Hat on backward, sun glasses in place, shirt draped over his shorts, Darryl Strawberry looked cool and confident, a man without a care.
Nothing could have been further from the truth.
Here was Straw, back in the headlines, his picture all over the front pages as he was questioned by Florida authorities investigating whether he had violated his probation for drug abuse.
And that was the least of his troubles.
A couple of days earlier, Strawberry learned that his cancer was back, that it had spread to his lymph nodes, that once again he would be in a battle for survival. He thought he was past that hurdle after surgery for colon cancer in October 1998 and months of chemotherapy.
Then came a CAT scan that revealed its return. Dr. John Lepook said the test "suggests the possibility that his colon cancer has spread to his lymph nodes," near the original tumor. Further tests are scheduled this week.
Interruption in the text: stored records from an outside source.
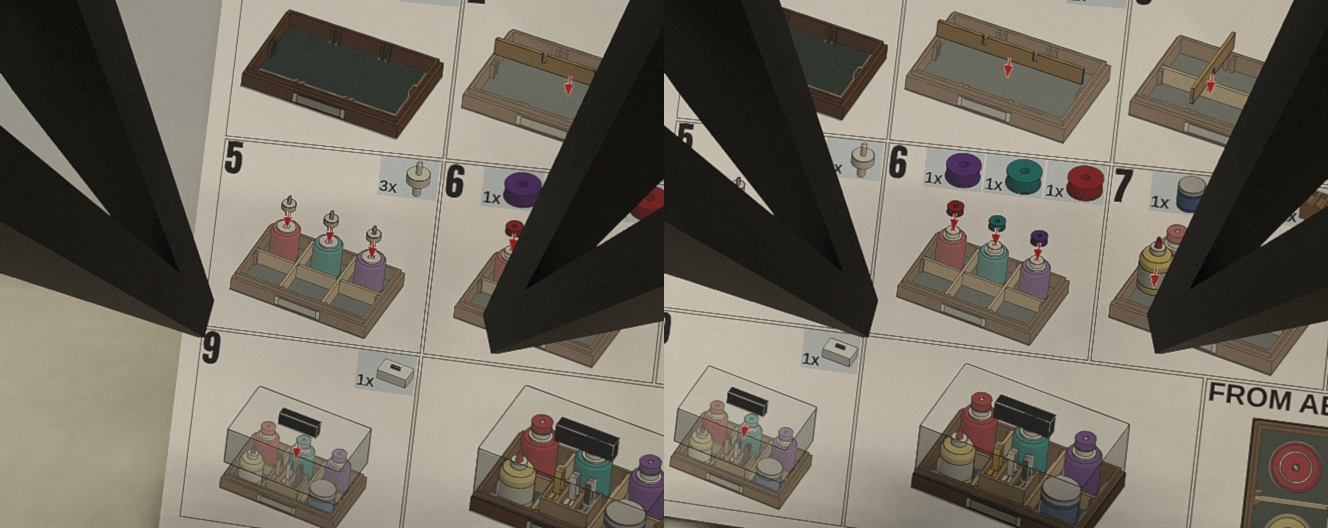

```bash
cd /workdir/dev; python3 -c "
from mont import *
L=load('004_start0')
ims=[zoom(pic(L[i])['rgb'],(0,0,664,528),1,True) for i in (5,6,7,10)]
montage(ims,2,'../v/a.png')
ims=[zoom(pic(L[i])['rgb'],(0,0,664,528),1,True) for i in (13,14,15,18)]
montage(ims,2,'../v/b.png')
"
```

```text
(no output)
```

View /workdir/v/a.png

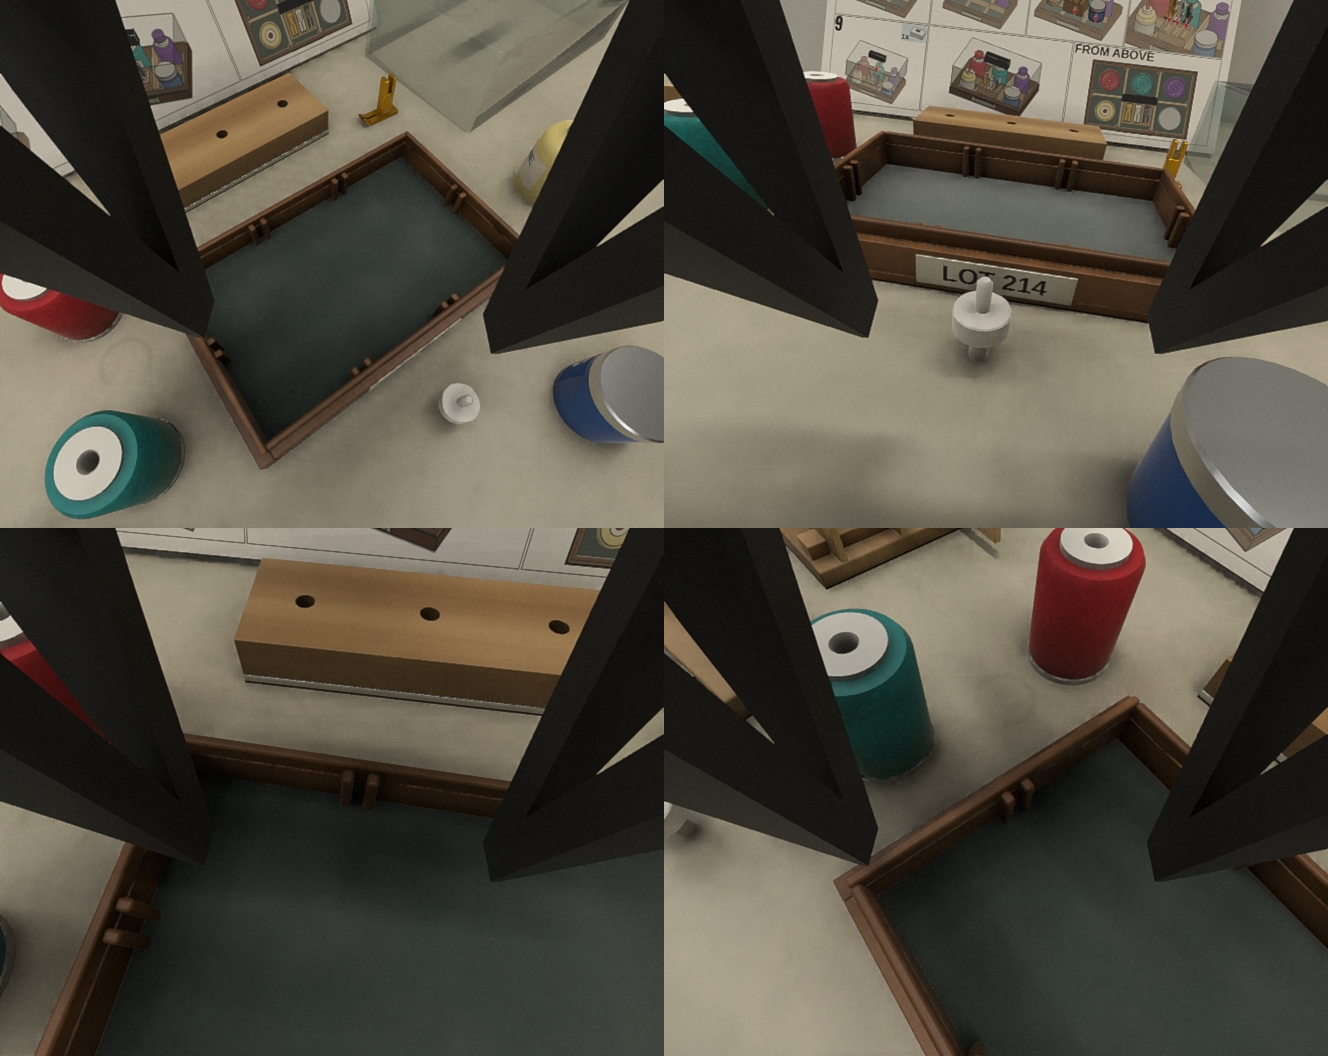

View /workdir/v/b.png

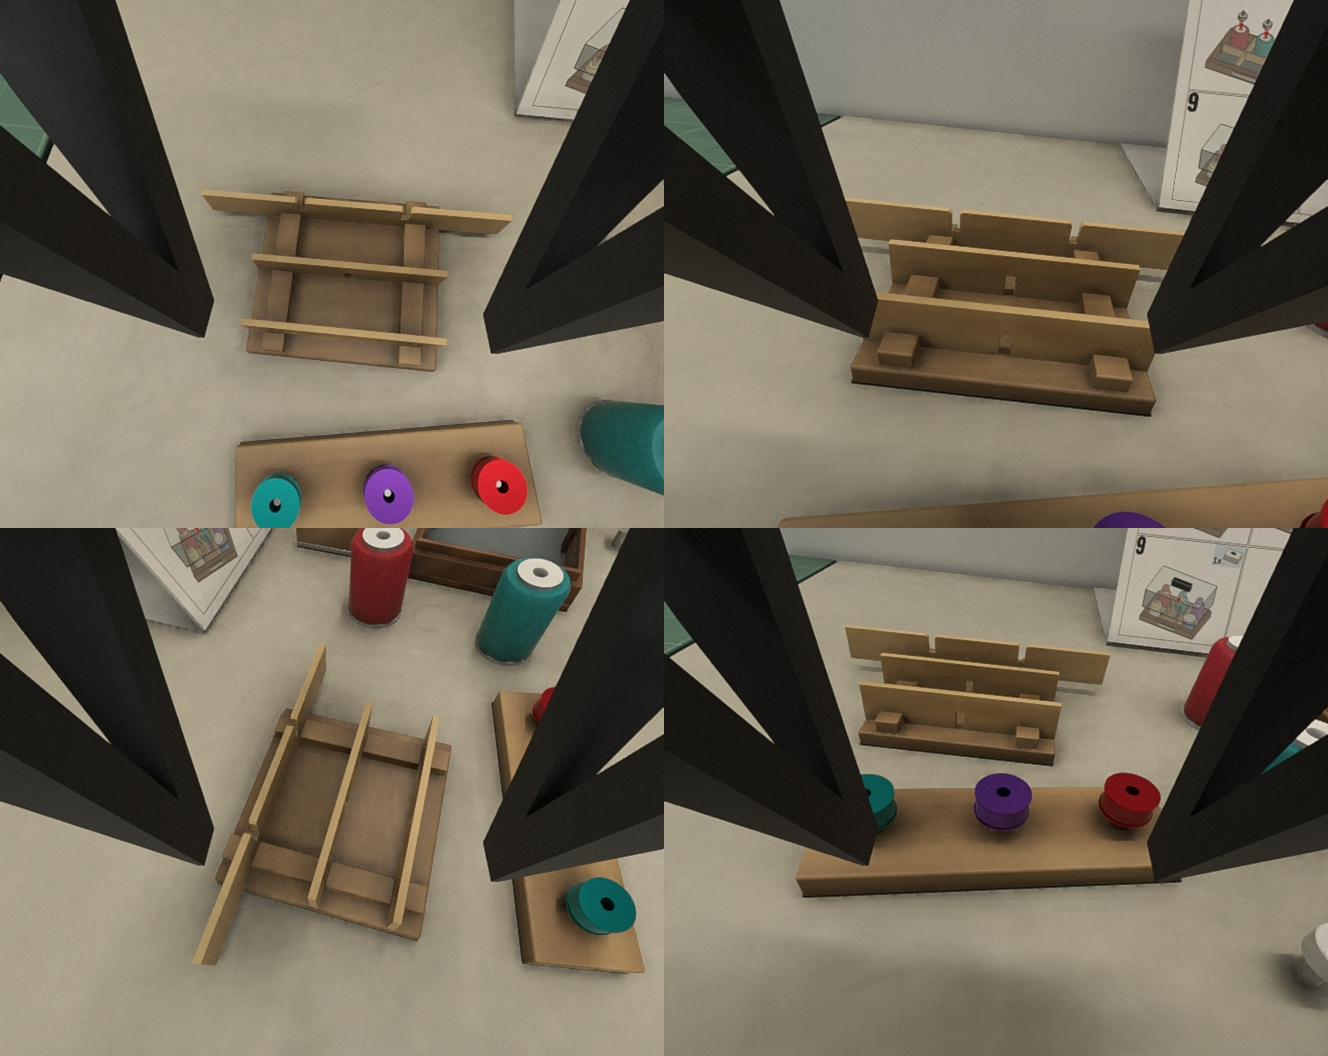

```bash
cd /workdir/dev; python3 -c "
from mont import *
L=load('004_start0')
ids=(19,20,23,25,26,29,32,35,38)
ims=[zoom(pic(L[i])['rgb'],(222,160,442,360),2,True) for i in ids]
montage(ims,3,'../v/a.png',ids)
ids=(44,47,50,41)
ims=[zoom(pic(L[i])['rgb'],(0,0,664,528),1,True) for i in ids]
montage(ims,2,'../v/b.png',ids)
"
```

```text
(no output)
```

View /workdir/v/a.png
For Strawberry, it was just one more turn in a troubled road that has included legal problems, substance addiction and the grimmest of health issues.
In a lifetime that sometimes seems to be constructed of one crisis after another, Strawberry tries to be upbeat. It is a challenge of huge proportions for this man-child with the compelling name and a sweet swing that has produced 335 major league home runs.
He shrugged off reports that he left his drug rehab program too early and that he has been frequenting a topless club in Fort Lauderdale, Fla. And when reporters questioned him Friday as he left a meeting with his probation officer, he dropped the news about his health casually, almost as an afterthought.
"Physically, I have some situations coming up right now that's going to be real difficult for me," Strawberry said. "So I have to deal with them at this point."
What did that mean? Was the cancer back?
"Yes," Strawberry said quietly as he walked away.
There was no emotion in the words, no tears like the ones he shed almost two years ago when he first talked about his health. It was if his roller-coaster life had steeled him for still another crisis.
"I knew something wasn't right a few weeks ago," Strawberry told the Daily News of New York. "I had a lot of pain in the side of my kidney area. Something wasn't normal. I didn't think about it until yesterday (Thursday).
"Yesterday was the first day they discovered it had gone into the lymph nodes. There's a tumor in there that they're going to have to go into and take care of."
And then, Strawberry fully expects he will be welcomed back to baseball as he ends his third suspension in five years for drug abuse and go back about his business of hitting home runs.
At age 38.
After sitting out most of the 1999 season and probably all of 2000.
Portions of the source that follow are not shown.